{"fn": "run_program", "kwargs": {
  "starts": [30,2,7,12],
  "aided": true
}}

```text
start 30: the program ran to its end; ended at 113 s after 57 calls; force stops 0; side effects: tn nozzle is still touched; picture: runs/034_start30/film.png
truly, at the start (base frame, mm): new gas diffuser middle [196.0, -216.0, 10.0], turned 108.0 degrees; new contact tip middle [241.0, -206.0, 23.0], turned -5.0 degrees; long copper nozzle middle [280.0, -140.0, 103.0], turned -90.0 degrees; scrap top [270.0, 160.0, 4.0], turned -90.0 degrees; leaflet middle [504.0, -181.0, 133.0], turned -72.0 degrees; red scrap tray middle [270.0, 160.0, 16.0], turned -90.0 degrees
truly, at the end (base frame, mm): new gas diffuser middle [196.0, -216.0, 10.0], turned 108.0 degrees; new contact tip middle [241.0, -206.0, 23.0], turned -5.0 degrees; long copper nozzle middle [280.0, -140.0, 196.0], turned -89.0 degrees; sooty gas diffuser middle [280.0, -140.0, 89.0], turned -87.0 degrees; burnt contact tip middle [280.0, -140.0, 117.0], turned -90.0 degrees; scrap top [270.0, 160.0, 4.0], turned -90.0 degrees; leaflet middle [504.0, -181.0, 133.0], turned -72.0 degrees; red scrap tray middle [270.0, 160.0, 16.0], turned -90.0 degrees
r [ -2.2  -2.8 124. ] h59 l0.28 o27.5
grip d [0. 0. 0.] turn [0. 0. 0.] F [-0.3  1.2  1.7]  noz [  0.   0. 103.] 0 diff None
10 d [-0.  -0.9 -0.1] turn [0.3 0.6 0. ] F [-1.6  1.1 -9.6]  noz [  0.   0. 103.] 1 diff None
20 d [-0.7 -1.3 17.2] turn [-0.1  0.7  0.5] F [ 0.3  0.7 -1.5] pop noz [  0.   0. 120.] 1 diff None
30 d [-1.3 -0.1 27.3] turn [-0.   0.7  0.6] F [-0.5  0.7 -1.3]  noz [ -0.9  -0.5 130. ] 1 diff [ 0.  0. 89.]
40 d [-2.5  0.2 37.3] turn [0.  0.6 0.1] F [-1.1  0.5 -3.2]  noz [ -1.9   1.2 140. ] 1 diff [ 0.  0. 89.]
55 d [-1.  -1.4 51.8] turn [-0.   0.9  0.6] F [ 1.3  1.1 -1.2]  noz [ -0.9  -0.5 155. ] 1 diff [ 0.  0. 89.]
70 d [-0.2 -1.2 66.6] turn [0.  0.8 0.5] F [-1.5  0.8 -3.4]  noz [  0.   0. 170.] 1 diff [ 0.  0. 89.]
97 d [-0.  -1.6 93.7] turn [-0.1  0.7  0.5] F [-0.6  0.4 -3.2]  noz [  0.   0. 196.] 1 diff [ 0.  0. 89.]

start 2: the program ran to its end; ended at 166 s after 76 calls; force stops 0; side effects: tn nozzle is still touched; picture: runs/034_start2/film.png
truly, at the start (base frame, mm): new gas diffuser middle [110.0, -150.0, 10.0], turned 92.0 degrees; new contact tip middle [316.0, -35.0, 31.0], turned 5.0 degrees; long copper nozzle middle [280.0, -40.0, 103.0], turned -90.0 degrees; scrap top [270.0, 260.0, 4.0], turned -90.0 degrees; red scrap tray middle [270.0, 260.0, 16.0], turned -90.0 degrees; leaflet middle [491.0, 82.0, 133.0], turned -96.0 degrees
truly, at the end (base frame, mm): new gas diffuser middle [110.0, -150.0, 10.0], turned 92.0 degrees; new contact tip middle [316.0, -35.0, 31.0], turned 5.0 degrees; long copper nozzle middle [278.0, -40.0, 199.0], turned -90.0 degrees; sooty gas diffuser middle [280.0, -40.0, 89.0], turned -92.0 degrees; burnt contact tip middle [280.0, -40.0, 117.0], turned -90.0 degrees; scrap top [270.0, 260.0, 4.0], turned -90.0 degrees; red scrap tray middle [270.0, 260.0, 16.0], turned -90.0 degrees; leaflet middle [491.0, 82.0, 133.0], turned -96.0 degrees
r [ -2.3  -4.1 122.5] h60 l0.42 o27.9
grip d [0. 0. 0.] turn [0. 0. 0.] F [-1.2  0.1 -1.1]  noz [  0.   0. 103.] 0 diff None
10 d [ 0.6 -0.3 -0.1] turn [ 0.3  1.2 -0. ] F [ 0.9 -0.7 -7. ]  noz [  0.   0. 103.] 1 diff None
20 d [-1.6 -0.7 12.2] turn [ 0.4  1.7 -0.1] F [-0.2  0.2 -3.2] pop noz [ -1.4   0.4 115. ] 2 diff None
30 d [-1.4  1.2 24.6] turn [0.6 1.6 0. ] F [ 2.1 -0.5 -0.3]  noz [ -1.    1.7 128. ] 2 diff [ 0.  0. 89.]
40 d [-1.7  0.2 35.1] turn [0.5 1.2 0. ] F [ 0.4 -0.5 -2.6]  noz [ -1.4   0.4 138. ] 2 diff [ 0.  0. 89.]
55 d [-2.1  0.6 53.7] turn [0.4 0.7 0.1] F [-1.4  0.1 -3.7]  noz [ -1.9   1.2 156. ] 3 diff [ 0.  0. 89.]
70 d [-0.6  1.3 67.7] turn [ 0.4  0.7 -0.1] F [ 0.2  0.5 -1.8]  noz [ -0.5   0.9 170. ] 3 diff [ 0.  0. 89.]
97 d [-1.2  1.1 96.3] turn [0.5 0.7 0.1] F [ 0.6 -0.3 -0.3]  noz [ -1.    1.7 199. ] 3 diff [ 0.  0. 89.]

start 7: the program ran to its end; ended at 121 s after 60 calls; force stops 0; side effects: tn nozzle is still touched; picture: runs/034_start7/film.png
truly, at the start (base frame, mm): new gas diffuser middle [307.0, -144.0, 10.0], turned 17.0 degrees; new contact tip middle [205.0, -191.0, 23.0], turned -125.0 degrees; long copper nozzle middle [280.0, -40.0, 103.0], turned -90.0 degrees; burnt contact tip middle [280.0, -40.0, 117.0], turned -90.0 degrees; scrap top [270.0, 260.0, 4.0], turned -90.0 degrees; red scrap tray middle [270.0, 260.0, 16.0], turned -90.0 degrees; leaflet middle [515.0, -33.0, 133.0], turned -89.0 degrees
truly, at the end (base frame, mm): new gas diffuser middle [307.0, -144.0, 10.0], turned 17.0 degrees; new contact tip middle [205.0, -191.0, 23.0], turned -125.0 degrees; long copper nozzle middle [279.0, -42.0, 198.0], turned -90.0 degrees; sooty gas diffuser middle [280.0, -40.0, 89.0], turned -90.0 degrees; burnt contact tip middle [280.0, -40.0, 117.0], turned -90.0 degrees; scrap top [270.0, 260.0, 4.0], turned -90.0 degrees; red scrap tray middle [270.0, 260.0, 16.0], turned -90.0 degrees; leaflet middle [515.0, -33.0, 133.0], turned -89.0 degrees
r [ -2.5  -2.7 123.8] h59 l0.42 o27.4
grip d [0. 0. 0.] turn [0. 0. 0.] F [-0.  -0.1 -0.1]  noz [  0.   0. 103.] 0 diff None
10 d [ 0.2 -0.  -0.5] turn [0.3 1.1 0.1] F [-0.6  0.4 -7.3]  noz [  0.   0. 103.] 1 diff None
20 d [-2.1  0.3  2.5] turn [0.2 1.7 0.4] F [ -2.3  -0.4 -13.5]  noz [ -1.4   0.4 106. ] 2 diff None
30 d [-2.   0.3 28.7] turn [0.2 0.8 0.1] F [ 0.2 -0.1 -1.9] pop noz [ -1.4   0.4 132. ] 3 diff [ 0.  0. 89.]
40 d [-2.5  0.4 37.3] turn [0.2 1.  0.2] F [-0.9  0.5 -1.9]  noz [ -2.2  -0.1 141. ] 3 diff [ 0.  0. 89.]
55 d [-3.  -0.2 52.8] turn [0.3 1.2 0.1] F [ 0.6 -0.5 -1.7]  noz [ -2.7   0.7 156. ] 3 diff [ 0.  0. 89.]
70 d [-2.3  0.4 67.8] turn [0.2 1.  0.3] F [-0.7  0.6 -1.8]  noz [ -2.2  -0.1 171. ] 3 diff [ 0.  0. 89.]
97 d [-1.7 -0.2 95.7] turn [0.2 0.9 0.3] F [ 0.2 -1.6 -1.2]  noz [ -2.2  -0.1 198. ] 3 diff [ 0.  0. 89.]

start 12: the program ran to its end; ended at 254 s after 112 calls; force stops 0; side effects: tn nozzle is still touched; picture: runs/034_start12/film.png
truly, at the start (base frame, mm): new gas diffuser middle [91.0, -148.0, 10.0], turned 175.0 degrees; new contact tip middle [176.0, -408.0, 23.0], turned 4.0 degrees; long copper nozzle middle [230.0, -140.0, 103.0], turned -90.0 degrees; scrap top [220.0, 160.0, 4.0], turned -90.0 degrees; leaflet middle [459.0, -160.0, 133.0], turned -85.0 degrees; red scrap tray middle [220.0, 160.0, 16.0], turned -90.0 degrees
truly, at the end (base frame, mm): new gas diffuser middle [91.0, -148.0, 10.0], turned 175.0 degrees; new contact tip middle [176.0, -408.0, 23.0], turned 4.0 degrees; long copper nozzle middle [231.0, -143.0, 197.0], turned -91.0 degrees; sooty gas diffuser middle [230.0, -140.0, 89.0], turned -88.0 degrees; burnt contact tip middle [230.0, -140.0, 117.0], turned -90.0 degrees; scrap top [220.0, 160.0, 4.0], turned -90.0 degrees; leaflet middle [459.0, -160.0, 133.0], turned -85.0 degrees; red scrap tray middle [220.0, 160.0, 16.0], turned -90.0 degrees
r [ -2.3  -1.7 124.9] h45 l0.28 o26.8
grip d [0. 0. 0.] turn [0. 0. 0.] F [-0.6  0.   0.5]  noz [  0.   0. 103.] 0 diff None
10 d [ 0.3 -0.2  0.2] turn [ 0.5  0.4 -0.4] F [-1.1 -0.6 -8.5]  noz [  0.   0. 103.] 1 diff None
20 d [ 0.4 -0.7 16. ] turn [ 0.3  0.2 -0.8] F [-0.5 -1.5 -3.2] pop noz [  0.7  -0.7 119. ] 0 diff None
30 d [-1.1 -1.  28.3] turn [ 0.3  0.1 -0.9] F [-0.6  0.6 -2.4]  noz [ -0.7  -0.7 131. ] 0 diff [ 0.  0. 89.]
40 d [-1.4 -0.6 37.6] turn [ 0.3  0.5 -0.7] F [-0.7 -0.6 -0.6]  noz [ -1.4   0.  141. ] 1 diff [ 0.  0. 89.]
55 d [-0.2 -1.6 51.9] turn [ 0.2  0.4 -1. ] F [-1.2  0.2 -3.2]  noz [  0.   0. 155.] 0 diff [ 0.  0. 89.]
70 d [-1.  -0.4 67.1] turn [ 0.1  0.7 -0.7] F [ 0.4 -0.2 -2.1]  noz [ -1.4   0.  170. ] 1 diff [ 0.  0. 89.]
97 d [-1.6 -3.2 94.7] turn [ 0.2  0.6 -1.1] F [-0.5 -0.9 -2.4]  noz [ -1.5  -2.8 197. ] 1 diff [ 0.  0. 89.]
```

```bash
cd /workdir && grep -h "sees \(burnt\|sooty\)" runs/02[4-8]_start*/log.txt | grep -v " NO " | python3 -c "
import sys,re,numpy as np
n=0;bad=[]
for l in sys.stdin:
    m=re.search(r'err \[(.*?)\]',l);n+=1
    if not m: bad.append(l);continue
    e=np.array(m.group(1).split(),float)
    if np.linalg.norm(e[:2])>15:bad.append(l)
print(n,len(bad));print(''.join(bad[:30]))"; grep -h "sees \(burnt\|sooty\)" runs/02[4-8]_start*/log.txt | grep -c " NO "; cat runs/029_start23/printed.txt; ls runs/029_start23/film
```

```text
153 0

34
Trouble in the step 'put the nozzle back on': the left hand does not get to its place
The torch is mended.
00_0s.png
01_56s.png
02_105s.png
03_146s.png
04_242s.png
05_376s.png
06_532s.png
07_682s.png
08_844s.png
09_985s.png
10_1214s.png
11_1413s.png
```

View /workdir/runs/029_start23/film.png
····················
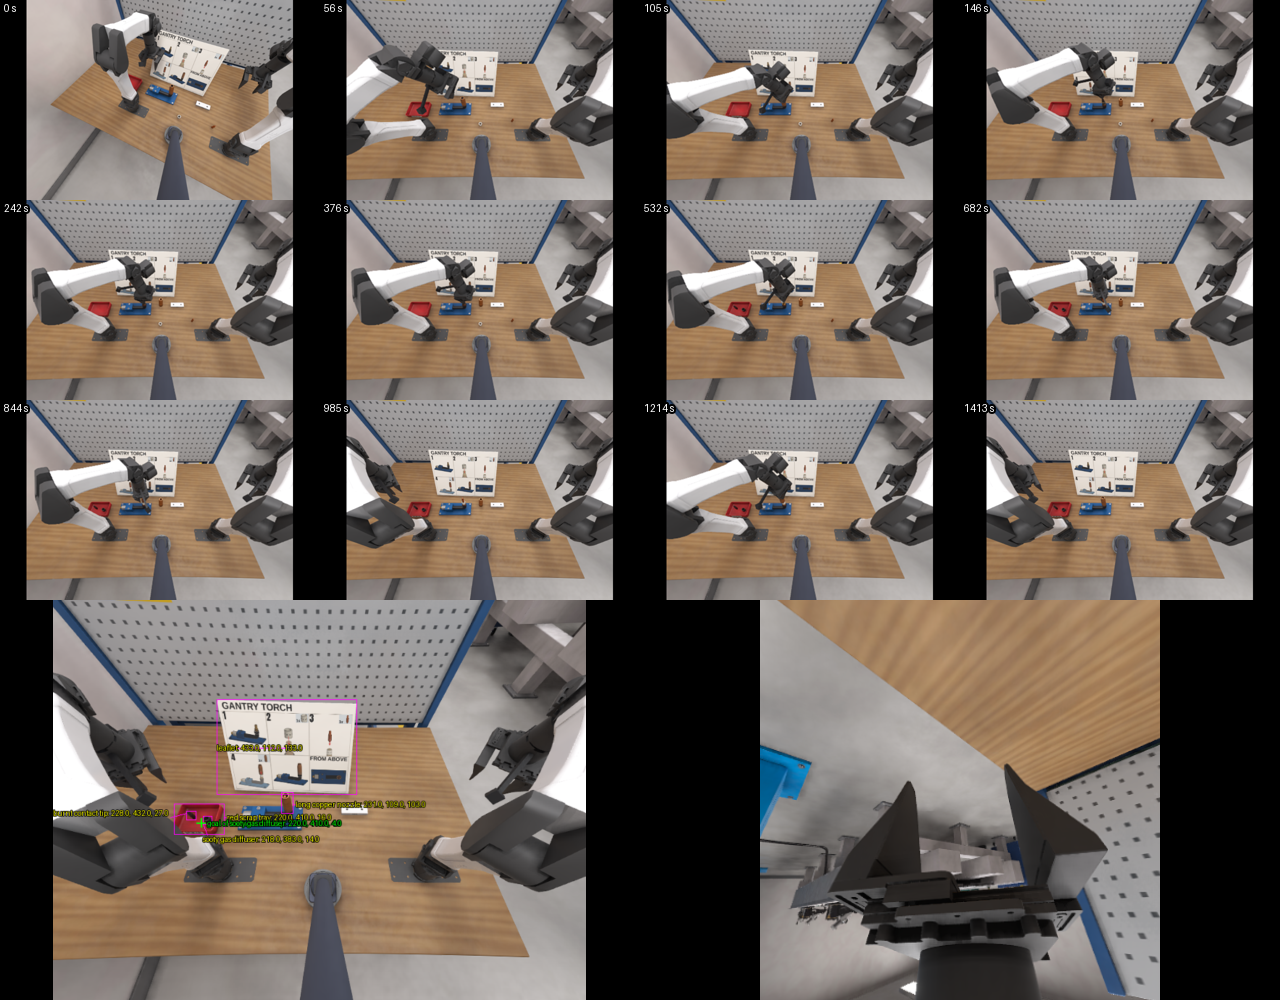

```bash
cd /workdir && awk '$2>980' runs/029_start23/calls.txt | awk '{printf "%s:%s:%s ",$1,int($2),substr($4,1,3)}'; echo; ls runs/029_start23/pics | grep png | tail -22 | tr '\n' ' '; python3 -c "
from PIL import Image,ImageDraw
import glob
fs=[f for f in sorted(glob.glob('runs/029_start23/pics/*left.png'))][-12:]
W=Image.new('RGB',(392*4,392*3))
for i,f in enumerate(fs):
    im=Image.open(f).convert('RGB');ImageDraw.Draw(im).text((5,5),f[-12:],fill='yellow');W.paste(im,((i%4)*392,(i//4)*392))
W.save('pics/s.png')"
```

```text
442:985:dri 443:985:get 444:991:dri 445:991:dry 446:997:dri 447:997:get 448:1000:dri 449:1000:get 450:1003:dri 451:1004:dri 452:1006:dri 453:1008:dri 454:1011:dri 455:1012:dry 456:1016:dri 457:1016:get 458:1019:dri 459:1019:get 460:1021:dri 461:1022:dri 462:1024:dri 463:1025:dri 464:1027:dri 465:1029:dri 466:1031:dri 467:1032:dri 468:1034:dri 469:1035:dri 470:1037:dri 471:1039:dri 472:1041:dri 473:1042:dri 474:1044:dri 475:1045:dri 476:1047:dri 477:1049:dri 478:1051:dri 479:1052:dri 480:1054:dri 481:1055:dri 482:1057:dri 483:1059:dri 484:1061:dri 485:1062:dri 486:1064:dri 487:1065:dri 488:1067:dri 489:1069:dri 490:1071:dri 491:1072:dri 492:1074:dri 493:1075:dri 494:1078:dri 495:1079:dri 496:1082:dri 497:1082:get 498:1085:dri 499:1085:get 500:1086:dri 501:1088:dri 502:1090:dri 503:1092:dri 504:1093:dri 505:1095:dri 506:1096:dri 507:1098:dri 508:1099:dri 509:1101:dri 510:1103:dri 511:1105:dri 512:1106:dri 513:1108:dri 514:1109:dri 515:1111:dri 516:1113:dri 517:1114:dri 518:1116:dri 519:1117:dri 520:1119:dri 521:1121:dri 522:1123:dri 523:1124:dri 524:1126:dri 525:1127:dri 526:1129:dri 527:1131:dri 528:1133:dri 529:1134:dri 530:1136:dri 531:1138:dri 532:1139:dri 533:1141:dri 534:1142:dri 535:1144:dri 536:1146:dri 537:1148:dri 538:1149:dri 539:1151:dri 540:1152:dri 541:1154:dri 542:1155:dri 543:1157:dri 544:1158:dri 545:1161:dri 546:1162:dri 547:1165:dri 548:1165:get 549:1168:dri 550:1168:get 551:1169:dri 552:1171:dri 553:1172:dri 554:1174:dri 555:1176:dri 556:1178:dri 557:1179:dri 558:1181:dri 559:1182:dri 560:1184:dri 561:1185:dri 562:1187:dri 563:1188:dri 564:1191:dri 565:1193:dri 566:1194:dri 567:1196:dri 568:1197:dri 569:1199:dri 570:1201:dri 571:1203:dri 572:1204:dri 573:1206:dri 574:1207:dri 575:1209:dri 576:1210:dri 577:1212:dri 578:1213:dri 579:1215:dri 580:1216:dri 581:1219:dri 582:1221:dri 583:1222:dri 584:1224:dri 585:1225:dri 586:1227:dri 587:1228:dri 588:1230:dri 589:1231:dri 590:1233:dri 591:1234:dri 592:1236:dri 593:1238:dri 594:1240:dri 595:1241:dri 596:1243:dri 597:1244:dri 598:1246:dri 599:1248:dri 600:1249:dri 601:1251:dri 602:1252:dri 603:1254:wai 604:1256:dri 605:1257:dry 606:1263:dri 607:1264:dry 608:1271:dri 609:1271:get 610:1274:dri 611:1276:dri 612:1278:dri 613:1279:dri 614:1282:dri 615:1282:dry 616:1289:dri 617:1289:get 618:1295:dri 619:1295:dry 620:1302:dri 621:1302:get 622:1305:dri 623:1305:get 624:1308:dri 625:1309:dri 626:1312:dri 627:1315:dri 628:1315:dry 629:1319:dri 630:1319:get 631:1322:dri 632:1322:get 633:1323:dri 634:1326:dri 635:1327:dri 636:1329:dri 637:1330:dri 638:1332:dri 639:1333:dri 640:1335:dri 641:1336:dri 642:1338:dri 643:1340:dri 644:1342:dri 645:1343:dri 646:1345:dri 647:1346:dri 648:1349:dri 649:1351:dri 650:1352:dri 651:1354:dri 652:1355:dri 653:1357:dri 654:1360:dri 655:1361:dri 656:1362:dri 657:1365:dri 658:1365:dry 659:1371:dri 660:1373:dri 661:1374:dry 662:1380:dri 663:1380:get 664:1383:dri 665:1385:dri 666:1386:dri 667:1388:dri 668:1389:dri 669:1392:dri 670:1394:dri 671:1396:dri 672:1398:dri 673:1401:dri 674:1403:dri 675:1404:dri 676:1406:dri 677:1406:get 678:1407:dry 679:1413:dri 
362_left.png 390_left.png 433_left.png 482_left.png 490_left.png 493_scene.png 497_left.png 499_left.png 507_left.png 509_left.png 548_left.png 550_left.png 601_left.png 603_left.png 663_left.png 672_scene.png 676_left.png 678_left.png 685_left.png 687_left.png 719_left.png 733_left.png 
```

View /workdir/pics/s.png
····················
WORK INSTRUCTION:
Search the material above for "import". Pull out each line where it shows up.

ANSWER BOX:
import sys,re,numpy as np
from PIL import Image,ImageDraw
import glob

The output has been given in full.